On Monday 13th November, representatives from banks involved in the global Trade Finance sector came together in London to attend the EMEA Trade Financial Institutions Forum, hosted by J.P. Morgan. Ignacio Gavilan, Director of Environmental Sustainability at The Consumer Goods Forum (CGF) was invited to participate in a panel discussion on Sustainable Trade. Representatives from the European Bank for Reconstruction and Development (EBRD) and consumer goods company Mondelēz International also participated in the discussion.

Ignacio provided an overview of the CGF’s key areas of focus in the sustainability field (including climate change, deforestation and responsible sourcing), and recent efforts by the consumer goods industry and the CGF to enhance sustainable trade practices, including Market Transformation initiatives, and Public/Private Partnerships.

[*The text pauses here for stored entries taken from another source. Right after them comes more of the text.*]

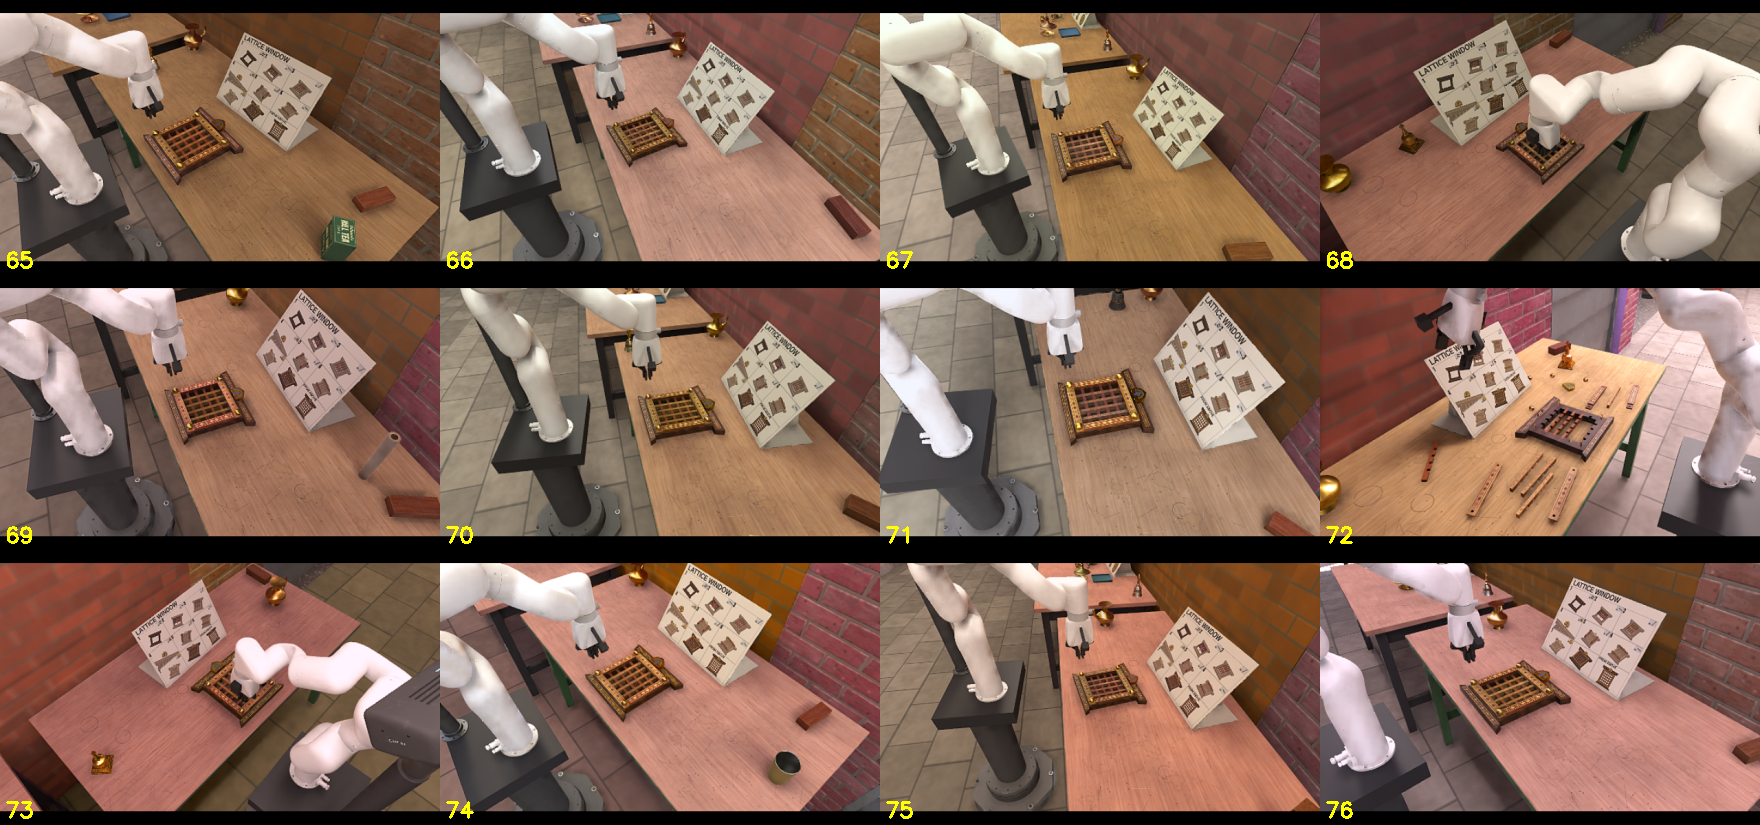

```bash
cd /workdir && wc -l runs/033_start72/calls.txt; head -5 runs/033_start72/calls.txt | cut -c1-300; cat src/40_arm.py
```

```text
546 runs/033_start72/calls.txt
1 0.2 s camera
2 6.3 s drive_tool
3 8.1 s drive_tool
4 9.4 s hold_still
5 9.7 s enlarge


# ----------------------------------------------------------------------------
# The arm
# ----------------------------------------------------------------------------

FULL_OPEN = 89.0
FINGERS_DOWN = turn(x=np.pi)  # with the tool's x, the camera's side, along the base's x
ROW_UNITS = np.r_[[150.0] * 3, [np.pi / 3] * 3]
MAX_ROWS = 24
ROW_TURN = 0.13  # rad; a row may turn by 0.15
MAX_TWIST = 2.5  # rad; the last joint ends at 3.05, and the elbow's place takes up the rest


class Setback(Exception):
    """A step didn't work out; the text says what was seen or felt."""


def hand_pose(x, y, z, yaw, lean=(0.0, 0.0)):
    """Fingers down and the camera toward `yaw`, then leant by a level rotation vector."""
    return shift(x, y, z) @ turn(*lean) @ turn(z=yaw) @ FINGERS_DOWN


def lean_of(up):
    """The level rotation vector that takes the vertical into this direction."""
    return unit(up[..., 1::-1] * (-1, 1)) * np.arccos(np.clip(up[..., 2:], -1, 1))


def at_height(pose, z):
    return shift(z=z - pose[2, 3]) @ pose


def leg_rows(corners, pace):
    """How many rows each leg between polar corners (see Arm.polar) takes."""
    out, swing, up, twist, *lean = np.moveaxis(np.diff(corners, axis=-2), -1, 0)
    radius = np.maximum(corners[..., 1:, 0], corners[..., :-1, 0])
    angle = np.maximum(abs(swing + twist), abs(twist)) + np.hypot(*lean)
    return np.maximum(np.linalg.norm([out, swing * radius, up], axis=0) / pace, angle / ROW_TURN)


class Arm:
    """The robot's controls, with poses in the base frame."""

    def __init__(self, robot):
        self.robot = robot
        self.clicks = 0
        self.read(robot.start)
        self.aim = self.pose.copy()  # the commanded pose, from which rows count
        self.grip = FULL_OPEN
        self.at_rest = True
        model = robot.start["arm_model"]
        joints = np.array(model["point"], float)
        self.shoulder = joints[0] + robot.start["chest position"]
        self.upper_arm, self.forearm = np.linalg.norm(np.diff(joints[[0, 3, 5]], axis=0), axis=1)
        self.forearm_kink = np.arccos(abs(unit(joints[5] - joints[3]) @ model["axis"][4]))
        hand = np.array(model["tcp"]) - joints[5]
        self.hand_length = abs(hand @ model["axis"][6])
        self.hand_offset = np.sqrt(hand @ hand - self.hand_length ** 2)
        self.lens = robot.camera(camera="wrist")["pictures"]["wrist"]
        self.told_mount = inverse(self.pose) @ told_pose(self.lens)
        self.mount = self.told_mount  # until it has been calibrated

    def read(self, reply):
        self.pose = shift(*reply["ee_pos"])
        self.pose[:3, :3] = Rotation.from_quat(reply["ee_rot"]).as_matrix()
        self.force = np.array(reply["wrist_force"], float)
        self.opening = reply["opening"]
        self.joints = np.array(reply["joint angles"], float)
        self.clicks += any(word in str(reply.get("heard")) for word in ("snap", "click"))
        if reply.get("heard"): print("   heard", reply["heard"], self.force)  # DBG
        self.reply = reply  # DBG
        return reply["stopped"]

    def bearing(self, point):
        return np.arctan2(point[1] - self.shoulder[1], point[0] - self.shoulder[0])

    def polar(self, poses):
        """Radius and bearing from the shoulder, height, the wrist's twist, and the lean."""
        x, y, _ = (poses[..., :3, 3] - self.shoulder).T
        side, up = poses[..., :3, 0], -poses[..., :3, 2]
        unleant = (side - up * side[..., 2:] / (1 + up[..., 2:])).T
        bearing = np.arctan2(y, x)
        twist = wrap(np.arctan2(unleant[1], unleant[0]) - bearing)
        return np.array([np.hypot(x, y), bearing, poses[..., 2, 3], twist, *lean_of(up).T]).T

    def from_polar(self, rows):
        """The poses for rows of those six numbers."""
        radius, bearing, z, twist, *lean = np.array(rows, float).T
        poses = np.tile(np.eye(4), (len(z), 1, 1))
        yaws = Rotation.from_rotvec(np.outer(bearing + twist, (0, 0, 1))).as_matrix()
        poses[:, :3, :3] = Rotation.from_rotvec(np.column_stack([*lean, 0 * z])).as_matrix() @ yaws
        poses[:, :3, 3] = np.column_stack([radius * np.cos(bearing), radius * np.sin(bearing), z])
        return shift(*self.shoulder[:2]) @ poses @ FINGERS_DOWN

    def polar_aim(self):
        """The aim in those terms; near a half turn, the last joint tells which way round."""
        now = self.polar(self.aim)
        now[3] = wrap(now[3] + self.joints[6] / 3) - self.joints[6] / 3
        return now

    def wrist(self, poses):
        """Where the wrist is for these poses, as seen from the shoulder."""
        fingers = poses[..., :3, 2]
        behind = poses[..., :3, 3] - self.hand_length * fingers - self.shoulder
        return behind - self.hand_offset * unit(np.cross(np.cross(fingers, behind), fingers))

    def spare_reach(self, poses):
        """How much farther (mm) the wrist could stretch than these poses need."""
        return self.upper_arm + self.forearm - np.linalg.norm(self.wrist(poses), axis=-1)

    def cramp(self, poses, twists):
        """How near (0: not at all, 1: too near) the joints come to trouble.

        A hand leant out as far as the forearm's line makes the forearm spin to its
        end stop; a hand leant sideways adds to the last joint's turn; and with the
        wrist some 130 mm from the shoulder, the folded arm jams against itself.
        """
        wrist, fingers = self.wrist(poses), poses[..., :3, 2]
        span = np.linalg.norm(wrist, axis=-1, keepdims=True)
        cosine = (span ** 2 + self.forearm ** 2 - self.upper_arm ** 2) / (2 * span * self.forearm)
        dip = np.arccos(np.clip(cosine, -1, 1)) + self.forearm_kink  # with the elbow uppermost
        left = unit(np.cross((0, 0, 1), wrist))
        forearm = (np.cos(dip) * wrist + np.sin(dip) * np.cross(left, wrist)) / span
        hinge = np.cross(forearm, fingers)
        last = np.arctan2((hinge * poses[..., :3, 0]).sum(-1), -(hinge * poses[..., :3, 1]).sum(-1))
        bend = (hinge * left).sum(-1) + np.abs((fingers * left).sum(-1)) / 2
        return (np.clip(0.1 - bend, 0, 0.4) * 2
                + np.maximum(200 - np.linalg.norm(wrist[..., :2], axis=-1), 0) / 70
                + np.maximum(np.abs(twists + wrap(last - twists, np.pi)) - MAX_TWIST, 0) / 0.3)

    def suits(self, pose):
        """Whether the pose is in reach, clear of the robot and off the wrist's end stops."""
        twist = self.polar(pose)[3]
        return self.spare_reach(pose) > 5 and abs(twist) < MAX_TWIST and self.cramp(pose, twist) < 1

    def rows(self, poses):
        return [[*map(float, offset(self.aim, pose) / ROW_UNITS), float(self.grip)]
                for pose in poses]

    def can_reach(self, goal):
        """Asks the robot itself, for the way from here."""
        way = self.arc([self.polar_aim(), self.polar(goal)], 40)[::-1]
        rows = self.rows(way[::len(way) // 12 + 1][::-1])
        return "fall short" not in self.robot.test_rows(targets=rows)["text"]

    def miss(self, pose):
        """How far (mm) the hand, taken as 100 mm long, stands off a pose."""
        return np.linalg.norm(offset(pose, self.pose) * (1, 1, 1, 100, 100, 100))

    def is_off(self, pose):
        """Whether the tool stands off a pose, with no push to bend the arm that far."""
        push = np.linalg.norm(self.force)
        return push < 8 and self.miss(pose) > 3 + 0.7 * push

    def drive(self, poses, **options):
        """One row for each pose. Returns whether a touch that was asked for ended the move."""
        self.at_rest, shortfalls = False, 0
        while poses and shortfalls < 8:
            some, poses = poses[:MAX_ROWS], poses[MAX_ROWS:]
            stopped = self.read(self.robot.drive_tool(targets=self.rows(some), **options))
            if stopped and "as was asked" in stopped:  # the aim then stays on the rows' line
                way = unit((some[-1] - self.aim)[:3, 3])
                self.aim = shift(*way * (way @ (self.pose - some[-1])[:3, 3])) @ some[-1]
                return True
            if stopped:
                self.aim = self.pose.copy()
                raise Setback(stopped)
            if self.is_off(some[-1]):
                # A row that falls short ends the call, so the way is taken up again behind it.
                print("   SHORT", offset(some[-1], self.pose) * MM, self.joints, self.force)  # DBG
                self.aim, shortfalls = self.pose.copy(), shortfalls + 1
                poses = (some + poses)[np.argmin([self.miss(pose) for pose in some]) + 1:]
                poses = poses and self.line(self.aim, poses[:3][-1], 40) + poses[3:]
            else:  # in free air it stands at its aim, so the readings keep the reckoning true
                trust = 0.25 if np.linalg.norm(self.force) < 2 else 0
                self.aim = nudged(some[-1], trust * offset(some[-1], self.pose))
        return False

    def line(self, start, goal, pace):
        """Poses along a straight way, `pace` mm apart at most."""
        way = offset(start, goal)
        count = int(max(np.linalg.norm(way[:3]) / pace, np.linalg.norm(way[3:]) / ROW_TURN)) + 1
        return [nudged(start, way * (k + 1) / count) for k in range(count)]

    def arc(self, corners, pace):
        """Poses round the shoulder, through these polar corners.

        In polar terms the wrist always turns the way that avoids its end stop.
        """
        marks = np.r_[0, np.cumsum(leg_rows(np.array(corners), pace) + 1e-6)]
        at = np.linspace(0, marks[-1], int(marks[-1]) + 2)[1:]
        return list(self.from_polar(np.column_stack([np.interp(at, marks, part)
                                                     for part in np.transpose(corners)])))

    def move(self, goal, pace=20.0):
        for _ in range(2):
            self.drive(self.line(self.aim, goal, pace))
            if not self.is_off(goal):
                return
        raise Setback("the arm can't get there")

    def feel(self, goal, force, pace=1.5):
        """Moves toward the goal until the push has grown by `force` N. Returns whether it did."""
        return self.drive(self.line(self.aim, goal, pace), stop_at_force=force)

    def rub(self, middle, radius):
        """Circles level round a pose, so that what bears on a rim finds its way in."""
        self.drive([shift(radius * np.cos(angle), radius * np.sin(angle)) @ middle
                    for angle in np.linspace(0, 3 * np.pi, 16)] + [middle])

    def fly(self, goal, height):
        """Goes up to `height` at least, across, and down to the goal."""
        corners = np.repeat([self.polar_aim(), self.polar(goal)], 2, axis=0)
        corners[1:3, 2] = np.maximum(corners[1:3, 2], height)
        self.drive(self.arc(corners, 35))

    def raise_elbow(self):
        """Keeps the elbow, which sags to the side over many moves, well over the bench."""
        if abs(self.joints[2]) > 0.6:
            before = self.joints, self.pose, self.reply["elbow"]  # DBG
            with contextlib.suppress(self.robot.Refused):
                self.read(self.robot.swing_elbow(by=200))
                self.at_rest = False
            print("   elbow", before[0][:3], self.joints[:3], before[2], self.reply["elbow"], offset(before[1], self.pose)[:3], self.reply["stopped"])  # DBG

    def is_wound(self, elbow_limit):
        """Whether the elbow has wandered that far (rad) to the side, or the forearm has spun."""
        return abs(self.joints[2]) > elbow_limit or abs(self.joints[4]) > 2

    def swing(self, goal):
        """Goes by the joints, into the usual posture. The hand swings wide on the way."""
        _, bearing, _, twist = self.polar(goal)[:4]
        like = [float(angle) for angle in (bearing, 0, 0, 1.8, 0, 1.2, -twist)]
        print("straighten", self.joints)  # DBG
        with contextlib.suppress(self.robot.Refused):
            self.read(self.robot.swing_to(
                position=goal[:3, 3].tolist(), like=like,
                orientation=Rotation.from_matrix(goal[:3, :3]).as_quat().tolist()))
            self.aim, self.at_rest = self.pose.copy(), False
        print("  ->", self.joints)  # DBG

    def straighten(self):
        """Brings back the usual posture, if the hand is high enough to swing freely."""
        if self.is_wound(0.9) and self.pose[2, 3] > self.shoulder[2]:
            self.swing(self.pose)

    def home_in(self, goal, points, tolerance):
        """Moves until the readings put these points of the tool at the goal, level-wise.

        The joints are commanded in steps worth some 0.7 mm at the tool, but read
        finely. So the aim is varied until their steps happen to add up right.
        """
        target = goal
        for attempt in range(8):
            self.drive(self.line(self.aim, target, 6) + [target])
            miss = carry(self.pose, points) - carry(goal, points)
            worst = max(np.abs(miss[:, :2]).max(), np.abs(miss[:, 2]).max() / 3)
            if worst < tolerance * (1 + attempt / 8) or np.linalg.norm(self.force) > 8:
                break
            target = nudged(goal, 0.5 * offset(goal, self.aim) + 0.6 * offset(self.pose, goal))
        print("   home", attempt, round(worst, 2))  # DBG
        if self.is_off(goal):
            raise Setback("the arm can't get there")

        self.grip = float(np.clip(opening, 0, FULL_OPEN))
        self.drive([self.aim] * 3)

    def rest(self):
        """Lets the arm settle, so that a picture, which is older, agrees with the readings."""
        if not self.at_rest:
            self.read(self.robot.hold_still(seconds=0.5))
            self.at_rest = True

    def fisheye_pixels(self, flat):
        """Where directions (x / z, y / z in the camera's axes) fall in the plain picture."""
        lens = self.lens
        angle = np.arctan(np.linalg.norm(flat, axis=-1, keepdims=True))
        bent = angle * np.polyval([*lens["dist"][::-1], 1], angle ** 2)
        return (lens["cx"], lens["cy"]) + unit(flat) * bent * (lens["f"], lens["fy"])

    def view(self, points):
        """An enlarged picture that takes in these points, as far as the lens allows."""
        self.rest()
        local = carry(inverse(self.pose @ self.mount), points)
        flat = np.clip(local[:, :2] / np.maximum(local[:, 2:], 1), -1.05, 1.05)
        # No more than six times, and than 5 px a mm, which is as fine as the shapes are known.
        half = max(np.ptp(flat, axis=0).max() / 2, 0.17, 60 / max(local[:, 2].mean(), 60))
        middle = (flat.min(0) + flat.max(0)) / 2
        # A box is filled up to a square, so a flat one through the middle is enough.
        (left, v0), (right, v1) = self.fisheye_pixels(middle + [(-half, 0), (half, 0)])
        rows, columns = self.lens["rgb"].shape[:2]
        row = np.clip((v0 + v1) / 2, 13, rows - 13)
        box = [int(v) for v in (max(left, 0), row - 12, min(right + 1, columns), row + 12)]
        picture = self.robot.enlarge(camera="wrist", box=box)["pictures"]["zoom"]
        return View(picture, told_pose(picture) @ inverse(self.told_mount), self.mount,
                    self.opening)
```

Discussions at the panel session focused on:

  • The role financial institutions involved in trade finance can play in helping to promote trade in more sustainable production
  • Key sustainability priorities in the soft commodities sector
  • The perspective of consumer goods businesses like Mondelēz International who are aiming to make sustainable trade practices mainstream
  • How banks can best support clients with sustainability objectives when providing trade finance services
  • The role banks can play in responsible finance practice as it extends to trade finance (balancing formal regulatory requirements, client expectations, societal expectations, and business costs) 
  • Practical experiences of applying environmental and social risk management in provision of trade finance services
  • Key challenges: a lack of visibility of complex value chains, corporate complexity (e.g. multiple subsidiaries operating under a parent ‘umbrella’), constraints stemming from contractual obligations and financial considerations, availability of company resources to manage these issues

The session concluded with a discussion on the rationale for banks to play a more active role in facilitating more sustainable trade practices.

This event was useful in highlighting to providers of trade finance services the risks faced by their clients who operate in the soft commodities sector. For customer-facing consumer goods companies, the potential for reputational risk is heightened, given the focus placed on these issues by a number of activist groups and proliferation of campaigns based on the reach provided by social media platforms.

Clients operating in these sensitive sectors have explicitly indicated that support from business partners (such as banks) would be welcome in assisting consumer goods companies to manage the various risk issues more effectively. Providers of banking services are also regularly the target of similar campaigns, and effective partnering with clients to deliver enhanced risk identification and control should serve to also reduce reputational risks for banks.

Convergence of market participants toward well-recognised standards (such as that espoused by the Banking Environment Initiative’s Soft Commodities Compact) should serve to establish a clear signal regarding expectations of responsible practices within the various value chains. Such harmonisation should also serve to reduce the burden on participants at the base of the supply chain who may have to reconcile differing standards applied by customers further downstream.

Increased co-operation on delivery of responsible practices amongst all market participants is therefore key. This needs to include Governments who are able to positively influence market practices, and corporates domiciled in territories which historically have been less sensitised to sustainable development concepts.